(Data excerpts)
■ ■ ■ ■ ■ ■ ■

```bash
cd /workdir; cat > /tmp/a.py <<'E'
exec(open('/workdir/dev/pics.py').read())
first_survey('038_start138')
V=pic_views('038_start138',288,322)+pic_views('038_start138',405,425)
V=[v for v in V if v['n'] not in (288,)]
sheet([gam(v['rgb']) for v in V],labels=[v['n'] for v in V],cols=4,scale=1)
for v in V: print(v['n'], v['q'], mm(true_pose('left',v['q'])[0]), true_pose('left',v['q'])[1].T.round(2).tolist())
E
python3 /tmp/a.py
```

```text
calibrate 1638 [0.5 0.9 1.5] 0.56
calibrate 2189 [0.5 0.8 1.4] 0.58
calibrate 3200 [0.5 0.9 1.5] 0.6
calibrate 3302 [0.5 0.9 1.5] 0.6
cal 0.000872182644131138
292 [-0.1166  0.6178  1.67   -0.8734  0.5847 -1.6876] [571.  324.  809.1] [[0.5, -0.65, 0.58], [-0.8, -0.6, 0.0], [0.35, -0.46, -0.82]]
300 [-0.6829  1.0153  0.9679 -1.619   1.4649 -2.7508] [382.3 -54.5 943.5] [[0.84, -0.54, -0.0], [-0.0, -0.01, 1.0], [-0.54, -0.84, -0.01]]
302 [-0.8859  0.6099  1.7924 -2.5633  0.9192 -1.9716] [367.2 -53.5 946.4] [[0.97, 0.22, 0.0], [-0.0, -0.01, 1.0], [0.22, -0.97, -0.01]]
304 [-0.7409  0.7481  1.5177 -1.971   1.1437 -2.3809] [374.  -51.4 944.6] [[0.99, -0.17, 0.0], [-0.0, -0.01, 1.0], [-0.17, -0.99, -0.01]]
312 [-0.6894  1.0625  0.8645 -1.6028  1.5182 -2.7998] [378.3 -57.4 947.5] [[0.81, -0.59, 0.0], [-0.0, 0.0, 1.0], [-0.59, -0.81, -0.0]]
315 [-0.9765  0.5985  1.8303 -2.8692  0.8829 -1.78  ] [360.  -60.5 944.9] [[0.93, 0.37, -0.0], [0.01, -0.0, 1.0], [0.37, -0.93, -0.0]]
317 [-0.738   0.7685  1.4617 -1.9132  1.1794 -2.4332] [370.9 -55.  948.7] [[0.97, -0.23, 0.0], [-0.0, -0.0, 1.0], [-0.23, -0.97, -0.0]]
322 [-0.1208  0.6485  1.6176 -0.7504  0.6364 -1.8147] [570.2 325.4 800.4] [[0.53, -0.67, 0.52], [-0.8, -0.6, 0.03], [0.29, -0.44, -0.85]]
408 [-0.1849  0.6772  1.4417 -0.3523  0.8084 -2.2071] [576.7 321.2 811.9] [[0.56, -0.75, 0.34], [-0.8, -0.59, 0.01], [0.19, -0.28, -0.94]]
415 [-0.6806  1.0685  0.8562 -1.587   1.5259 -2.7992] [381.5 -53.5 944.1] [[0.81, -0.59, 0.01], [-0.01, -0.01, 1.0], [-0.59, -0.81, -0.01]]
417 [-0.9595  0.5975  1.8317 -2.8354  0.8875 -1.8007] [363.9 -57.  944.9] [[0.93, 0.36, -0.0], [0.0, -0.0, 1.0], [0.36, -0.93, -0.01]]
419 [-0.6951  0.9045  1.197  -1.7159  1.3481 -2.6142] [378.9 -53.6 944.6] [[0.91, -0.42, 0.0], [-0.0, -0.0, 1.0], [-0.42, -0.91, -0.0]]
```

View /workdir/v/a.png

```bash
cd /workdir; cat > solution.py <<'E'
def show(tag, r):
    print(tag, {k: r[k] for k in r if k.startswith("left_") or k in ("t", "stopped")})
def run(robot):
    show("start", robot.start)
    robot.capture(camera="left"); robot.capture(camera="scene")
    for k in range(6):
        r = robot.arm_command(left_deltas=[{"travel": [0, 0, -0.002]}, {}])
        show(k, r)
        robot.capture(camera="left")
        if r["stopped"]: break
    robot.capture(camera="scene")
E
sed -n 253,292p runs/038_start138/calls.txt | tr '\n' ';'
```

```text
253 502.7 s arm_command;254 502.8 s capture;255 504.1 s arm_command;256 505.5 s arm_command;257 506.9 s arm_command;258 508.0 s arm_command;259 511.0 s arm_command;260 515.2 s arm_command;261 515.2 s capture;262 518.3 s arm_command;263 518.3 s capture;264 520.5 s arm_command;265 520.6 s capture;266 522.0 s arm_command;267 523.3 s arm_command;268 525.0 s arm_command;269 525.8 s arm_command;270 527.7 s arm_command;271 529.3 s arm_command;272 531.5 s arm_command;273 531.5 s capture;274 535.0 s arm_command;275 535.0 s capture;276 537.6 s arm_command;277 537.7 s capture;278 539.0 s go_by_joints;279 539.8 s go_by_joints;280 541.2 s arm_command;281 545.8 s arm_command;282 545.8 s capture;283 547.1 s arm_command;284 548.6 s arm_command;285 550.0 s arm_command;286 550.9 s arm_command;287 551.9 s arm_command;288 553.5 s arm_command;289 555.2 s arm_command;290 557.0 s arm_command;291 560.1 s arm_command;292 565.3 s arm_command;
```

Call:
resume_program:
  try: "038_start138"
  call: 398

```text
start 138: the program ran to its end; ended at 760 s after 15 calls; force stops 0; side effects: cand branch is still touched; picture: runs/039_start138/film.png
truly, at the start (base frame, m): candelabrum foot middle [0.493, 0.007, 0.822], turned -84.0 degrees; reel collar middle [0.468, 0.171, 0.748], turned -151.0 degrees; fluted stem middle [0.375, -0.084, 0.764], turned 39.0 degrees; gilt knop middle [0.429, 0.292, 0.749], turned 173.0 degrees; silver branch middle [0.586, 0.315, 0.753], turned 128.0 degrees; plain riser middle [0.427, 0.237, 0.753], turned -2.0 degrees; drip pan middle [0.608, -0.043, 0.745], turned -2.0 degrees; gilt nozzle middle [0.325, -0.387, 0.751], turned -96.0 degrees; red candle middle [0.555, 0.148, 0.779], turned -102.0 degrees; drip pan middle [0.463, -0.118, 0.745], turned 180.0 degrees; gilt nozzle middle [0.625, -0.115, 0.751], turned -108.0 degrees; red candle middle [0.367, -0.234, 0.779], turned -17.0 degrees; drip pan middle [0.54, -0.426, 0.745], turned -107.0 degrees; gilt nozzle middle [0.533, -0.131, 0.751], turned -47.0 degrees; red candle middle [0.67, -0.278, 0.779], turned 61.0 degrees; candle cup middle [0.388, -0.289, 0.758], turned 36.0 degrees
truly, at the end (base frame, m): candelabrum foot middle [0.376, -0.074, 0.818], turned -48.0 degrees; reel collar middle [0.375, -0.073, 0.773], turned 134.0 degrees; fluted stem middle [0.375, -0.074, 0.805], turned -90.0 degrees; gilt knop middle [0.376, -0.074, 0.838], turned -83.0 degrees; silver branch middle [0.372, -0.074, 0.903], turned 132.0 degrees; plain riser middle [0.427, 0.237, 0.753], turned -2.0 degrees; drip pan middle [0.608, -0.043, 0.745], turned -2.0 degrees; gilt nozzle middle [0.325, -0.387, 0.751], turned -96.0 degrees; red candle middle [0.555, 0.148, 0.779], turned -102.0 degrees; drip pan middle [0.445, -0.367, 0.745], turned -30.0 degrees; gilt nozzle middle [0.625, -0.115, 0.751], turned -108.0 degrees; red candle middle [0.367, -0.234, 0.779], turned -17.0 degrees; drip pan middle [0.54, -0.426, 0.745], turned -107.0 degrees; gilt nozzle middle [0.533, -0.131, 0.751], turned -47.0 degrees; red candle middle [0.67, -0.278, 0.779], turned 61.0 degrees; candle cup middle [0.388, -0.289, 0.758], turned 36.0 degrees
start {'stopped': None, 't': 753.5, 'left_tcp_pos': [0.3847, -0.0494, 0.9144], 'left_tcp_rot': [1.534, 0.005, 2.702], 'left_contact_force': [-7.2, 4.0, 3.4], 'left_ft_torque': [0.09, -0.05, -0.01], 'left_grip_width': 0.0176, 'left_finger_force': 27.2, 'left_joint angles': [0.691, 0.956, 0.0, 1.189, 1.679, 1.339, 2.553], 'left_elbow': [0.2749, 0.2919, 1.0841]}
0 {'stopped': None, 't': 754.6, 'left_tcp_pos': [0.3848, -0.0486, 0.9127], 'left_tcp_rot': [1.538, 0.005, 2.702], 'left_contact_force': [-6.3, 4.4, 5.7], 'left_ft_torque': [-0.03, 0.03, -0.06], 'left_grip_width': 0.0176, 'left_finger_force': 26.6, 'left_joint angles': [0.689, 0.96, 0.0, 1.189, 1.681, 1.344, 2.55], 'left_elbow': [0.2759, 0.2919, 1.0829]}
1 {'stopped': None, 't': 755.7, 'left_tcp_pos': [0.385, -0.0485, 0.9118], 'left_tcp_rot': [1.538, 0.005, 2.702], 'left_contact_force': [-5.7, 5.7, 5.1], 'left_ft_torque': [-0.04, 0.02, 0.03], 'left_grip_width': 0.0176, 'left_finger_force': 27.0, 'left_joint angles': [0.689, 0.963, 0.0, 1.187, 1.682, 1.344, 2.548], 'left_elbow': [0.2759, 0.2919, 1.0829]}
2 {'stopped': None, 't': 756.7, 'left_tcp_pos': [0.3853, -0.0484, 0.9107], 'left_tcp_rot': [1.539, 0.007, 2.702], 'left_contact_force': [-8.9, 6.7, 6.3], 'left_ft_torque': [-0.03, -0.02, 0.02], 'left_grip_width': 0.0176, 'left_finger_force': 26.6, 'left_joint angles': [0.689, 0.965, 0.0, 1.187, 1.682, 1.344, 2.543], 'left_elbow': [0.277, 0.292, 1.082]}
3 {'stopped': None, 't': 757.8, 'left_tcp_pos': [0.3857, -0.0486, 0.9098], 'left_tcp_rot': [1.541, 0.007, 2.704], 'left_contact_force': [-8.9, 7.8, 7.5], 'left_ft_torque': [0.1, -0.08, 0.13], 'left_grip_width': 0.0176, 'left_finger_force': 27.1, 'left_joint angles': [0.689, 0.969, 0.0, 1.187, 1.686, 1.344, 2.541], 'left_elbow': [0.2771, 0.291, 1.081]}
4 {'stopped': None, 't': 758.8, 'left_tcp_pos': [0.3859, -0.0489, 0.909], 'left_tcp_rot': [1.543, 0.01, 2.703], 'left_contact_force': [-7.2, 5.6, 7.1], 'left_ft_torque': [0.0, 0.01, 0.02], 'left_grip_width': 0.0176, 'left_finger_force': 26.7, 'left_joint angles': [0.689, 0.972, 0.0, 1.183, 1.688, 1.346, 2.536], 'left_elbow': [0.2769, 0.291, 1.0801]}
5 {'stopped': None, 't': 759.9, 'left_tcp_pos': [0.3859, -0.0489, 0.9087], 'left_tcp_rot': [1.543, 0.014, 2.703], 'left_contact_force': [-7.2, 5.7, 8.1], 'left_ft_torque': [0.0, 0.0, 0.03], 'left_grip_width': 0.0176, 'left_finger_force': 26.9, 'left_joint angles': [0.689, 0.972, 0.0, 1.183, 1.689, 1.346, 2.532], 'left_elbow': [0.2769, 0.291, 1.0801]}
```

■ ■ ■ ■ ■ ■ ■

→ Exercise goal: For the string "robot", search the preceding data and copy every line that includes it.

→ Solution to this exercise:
def run(robot):
    show("start", robot.start)
    robot.capture(camera="left"); robot.capture(camera="scene")
        r = robot.arm_command(left_deltas=[{"travel": [0, 0, -0.002]}, {}])
        robot.capture(camera="left")
    robot.capture(camera="scene")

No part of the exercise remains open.